GEBÄUDEBEREICHE
Torbereich 100 1-2 gesch.NO-Gebäude mit den Räumen (103-107) und Gang (102); OG des Torgebäudes (108/110) mit Treppe (111) ; 2-gesch. SO-Gebäude mit den Räumen (115/117) und Treppe (116); SO-Hof (112-114) mit 2-gesch. S-Gebäude (118/119)
Eingangsbereich 200 Unterteilung der N- und S-Säle in EG-Räume (200-202, 206-207). Einbau eines OG mit Unterteilung in Räume (200-202, 205-208).
Peristylbereich 300 Einbau von Brüstungsmauern und eines Zuganges in die Interkolumnien des EG. Errichtung einer Crypta (302-303).
N-Bereich 400 Sala apsidata (404-407) mit Nebenraum (401-403) und Gang (408), Teilung des O-Ganges in Cubicula (417-419).
S-Bereich 500 Umbau des Atriolums in eine 2-gesch. korinthische Anlage.

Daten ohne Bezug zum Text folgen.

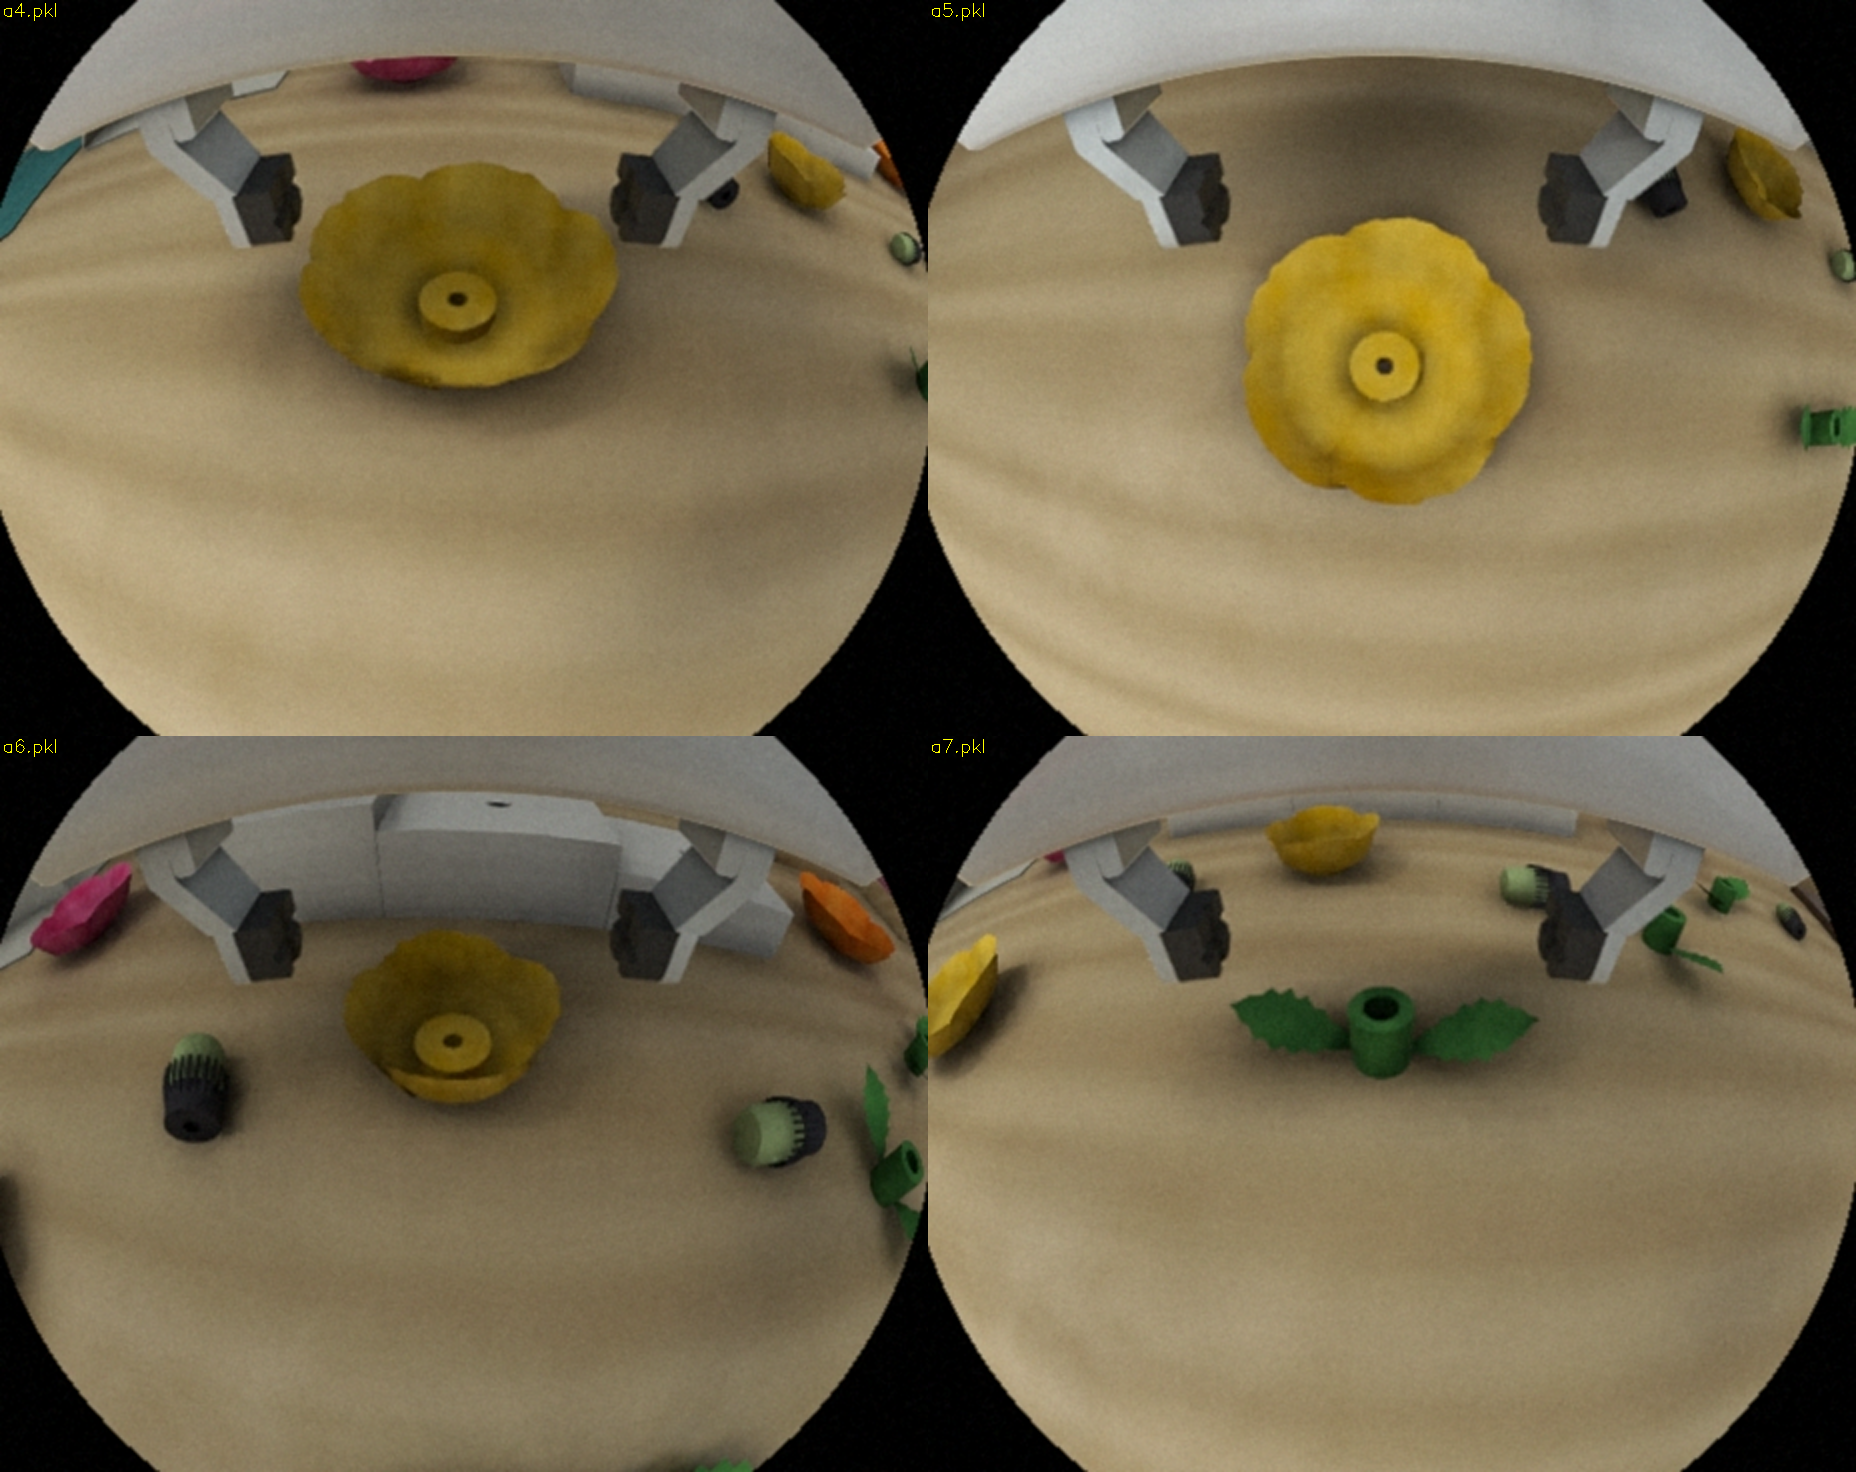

Aufgabe des Balneum und Einbau einer Treppe in das Tepidarium, Neugestaltung der Räume (507-508) mit Seiteneingang (509), Küchentrakt mit neuer Ausstattung (512-514), Nebenräumen (515-516, 518) und Latrine (519).
Hauptbau 600 Umgestaltung der NW-Räume (604-607), des Tablinums (602) und der Raumgruppen (620-626 und 630-636).
Portiken 700 Umbau der Porticus in Cubicula diurna (702-714) an den NW- und SW-Ecken, Raum (409) an der N/S-Achse, N-,S-,NW-SW-Loggien (701, 716, 704, 713). Neubau der Exedra (706-711), der NW-SW Portiken (700, 717) mit den Treppenanlagen (723 und 729) und der Doppelporticus (718-729).
Änderungen im Architekturstil zeichnen sich in Pompeji zu Beginn der augusteischer Zeit zunächst bei Umbauten und Reparaturen und dem Aufkommen neuer Raumformen im Stadtbild durch Exedren und Apsiden ab.130
In der Villa kommt der neue Architekturstil als beherrschendes Motiv der Verwandlung sowohl in der Exedra als auch der Sala apsidata vor. Hierbei werden auf der Basis des römischen Fussmasses Mauersteine aus gelbem Tuff in den neuen Techniken des Opus reticulatum und Opus listatum, an Mauerenden in Opus testaceum verzahnt, aber auch eigenständig oder vermischt als Opus vittatum mixtum verwendet.
Das neue Mauerwerk wurde sodann überwiegend mit Dekorationen des III.Stils überzogen, wie die vorhandenen Beispiele und schwache Farbreste in der Exedra, der Sala apsidata und den Cubicula diurna beweisen. Für die neuverlegten Fußböden wird weiterhin weißer/schwarzer Marmor der Gruppe 5 mit weißen/schwarzen Rahmen verlegt. Dazu werden jetzt aber besonders kleine Tessellae von nur 5 mm verwendet und vegetabile Ornamente eingeführt. Für Türschwellen und Fensterbänke wurde weißer Marmor verwendet131. Von den Veränderungen wurden sämtliche Bereiche der Villa betroffen.